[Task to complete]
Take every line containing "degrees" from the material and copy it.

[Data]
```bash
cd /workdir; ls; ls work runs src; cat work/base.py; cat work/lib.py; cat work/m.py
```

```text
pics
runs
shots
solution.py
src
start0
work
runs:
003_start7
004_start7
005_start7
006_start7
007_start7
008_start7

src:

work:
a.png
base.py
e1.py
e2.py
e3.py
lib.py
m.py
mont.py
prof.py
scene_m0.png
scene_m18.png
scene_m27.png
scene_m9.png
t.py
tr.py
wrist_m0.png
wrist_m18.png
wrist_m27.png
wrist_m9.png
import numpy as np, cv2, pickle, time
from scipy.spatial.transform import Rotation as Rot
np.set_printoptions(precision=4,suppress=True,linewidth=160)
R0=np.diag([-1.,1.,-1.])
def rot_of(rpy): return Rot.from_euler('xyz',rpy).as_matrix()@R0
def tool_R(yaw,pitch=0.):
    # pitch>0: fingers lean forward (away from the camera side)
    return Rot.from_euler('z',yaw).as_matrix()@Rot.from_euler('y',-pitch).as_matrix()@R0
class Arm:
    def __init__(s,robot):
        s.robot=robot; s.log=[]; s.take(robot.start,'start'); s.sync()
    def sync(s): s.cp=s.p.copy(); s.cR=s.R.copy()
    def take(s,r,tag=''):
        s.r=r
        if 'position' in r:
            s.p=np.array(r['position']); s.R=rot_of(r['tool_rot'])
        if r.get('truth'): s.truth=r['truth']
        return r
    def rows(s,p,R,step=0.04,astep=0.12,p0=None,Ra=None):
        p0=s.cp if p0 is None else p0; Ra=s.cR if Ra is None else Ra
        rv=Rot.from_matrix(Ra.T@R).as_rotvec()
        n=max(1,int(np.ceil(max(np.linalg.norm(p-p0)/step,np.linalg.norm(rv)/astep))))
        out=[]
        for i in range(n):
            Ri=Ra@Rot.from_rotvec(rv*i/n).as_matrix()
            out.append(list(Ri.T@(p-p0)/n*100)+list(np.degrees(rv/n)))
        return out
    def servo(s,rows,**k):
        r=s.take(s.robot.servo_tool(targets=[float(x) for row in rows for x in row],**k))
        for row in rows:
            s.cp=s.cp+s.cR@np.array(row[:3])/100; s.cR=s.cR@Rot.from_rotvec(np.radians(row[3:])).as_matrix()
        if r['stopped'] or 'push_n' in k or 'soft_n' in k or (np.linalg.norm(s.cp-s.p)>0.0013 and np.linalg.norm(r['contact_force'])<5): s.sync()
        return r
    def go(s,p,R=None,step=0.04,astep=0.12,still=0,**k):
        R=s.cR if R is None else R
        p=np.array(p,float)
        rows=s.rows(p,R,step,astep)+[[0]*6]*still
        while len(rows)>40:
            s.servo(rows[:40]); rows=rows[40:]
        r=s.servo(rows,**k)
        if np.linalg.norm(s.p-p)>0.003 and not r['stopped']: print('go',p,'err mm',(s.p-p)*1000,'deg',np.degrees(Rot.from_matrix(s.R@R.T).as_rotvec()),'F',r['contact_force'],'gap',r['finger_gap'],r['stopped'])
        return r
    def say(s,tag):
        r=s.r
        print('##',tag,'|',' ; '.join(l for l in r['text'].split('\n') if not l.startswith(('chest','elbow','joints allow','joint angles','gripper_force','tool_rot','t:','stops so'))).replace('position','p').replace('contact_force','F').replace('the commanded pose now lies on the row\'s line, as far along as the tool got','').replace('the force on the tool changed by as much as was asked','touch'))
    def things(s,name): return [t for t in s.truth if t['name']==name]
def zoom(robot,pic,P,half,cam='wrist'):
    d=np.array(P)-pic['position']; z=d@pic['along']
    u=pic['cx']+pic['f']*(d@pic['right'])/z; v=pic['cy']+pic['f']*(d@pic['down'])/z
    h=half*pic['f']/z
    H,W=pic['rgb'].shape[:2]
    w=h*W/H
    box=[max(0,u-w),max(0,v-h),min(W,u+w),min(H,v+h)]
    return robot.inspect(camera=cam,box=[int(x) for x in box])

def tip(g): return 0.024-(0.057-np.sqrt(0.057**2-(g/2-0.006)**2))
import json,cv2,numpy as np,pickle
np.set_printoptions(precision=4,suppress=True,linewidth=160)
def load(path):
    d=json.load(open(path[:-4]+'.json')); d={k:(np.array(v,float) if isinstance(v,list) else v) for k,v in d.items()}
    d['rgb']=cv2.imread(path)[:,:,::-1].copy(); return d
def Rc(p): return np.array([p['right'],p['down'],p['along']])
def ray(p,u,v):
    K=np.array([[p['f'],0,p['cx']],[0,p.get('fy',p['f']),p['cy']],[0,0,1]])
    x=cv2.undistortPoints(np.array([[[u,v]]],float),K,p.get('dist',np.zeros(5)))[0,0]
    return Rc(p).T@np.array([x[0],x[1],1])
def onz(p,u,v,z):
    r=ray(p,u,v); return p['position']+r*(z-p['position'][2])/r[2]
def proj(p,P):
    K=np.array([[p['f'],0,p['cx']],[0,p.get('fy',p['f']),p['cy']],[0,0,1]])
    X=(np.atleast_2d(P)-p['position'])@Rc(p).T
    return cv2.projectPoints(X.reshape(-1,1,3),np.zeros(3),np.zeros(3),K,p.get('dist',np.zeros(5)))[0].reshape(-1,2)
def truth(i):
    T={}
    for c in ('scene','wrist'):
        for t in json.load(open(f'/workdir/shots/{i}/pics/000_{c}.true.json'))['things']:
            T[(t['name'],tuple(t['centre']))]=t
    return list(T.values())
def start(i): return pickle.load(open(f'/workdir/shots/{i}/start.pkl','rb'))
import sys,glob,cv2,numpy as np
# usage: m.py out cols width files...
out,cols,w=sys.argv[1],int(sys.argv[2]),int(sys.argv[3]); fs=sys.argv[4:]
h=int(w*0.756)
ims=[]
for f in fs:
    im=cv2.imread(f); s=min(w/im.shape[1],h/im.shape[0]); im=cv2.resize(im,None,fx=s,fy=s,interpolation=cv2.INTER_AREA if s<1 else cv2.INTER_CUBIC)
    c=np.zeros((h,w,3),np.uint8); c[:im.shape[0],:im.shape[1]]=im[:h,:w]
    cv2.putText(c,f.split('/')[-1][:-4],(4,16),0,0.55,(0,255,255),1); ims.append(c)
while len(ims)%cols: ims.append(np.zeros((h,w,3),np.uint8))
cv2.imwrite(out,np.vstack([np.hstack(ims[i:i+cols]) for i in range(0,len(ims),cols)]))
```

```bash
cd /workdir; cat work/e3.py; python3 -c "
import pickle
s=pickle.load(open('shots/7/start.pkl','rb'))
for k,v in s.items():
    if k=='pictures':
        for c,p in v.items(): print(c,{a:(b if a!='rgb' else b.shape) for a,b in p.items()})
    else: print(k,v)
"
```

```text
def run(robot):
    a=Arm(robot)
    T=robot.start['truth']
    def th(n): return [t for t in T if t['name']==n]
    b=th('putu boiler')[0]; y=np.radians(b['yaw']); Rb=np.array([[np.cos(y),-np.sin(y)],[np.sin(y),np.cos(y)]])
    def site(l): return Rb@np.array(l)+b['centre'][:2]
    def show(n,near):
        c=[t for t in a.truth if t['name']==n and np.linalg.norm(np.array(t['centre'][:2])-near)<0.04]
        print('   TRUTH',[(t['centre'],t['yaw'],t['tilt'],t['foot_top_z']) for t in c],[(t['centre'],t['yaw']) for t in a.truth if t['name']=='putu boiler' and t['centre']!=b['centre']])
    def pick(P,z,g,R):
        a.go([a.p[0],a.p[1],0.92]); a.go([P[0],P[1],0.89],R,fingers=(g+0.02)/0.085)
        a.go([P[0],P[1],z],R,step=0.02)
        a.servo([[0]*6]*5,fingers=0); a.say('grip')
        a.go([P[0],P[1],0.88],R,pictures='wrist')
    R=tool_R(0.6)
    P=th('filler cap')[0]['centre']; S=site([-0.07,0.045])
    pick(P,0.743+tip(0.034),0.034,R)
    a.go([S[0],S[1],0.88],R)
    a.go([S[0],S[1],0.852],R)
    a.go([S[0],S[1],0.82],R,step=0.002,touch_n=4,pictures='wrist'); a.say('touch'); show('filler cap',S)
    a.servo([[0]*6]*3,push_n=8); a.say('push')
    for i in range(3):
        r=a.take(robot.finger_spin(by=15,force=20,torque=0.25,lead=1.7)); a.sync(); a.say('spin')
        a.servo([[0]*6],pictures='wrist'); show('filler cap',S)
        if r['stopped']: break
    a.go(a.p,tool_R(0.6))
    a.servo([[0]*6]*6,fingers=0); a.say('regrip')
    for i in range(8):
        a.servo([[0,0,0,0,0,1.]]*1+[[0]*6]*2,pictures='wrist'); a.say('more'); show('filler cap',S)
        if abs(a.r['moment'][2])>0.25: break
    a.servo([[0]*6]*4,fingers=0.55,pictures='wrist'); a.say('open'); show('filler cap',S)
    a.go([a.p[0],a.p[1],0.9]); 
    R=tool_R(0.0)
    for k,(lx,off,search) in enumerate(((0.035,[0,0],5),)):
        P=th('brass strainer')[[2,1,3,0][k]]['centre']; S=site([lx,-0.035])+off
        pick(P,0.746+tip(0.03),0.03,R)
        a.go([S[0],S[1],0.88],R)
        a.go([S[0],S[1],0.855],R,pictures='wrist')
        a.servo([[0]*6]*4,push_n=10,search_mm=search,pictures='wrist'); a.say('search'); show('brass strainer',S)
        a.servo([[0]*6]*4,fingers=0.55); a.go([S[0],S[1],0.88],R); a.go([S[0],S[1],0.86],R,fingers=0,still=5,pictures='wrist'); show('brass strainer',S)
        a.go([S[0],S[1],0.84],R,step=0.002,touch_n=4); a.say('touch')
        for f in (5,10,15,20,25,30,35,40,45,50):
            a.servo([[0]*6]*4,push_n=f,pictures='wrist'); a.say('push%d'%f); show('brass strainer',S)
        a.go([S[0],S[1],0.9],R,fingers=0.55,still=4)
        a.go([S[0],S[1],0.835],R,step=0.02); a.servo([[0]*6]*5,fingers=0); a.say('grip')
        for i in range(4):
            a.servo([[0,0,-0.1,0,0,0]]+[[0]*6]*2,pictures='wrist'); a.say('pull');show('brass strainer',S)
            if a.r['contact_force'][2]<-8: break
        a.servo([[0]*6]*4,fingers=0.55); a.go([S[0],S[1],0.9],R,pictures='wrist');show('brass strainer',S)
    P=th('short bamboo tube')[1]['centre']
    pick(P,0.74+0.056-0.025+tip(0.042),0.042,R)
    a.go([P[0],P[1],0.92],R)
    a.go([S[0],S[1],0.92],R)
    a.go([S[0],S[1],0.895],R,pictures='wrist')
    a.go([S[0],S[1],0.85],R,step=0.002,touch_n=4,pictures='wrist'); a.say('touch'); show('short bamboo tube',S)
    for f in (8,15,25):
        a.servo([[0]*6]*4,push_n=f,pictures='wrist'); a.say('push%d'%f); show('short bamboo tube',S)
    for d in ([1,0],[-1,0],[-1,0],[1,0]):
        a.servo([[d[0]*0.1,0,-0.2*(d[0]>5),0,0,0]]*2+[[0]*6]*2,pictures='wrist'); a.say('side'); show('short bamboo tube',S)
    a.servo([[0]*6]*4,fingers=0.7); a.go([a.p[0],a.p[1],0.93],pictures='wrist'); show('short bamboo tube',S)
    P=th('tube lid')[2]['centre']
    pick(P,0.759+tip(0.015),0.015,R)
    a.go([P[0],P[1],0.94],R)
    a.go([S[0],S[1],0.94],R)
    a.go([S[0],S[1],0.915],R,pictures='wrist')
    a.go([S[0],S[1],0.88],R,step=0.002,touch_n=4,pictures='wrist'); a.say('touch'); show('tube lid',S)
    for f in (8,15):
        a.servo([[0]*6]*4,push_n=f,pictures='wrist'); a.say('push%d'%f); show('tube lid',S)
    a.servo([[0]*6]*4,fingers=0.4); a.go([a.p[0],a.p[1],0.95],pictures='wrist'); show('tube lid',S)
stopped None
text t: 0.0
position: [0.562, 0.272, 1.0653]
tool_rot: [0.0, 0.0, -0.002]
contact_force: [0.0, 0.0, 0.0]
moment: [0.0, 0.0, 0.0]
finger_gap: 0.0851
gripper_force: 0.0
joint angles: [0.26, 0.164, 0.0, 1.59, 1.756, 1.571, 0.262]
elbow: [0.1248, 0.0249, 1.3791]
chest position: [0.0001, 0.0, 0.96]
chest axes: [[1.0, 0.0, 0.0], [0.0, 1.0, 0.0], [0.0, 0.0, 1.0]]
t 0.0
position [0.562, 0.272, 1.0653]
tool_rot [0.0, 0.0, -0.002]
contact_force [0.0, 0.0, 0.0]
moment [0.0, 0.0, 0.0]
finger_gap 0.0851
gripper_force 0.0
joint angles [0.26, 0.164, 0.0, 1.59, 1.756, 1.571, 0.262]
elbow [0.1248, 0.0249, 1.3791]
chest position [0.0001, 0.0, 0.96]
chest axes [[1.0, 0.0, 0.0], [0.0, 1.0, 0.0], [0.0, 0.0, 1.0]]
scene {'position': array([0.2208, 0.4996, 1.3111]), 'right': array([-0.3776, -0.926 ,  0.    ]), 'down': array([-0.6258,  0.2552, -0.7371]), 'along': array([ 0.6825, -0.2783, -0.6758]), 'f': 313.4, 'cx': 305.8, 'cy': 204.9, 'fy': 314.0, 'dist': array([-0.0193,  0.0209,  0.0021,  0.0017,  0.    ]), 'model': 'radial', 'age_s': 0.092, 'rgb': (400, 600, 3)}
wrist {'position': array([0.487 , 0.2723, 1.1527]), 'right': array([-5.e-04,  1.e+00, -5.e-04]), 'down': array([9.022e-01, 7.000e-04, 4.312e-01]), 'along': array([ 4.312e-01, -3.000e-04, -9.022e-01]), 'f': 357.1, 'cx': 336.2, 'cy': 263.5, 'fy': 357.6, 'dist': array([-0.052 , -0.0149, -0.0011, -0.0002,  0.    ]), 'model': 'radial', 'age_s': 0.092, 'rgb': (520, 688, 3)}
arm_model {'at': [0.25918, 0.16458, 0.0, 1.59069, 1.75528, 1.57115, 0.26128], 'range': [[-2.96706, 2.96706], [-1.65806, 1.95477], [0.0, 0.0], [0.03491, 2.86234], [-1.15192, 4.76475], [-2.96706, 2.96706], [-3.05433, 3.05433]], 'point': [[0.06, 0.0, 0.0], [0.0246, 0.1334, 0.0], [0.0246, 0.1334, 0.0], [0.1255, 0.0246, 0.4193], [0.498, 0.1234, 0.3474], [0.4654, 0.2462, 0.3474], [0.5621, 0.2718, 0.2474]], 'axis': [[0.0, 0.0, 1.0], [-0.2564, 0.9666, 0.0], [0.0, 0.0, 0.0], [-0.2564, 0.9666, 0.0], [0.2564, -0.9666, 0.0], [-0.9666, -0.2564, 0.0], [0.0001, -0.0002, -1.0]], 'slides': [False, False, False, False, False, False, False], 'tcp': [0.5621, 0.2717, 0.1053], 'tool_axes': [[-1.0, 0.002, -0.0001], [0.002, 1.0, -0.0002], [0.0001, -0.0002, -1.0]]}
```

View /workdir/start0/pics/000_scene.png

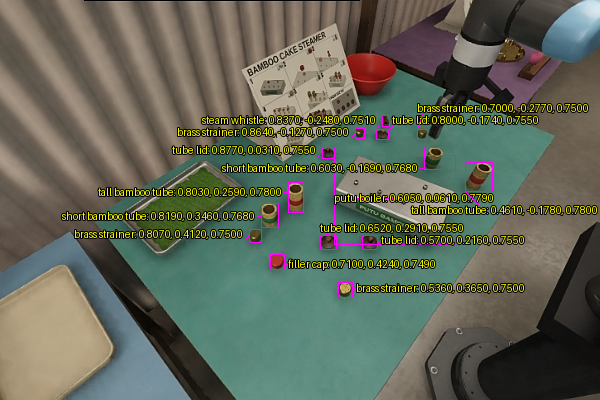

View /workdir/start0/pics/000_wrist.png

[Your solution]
            out.append(list(Ri.T@(p-p0)/n*100)+list(np.degrees(rv/n)))
        if np.linalg.norm(s.p-p)>0.003 and not r['stopped']: print('go',p,'err mm',(s.p-p)*1000,'deg',np.degrees(Rot.from_matrix(s.R@R.T).as_rotvec()),'F',r['contact_force'],'gap',r['finger_gap'],r['stopped'])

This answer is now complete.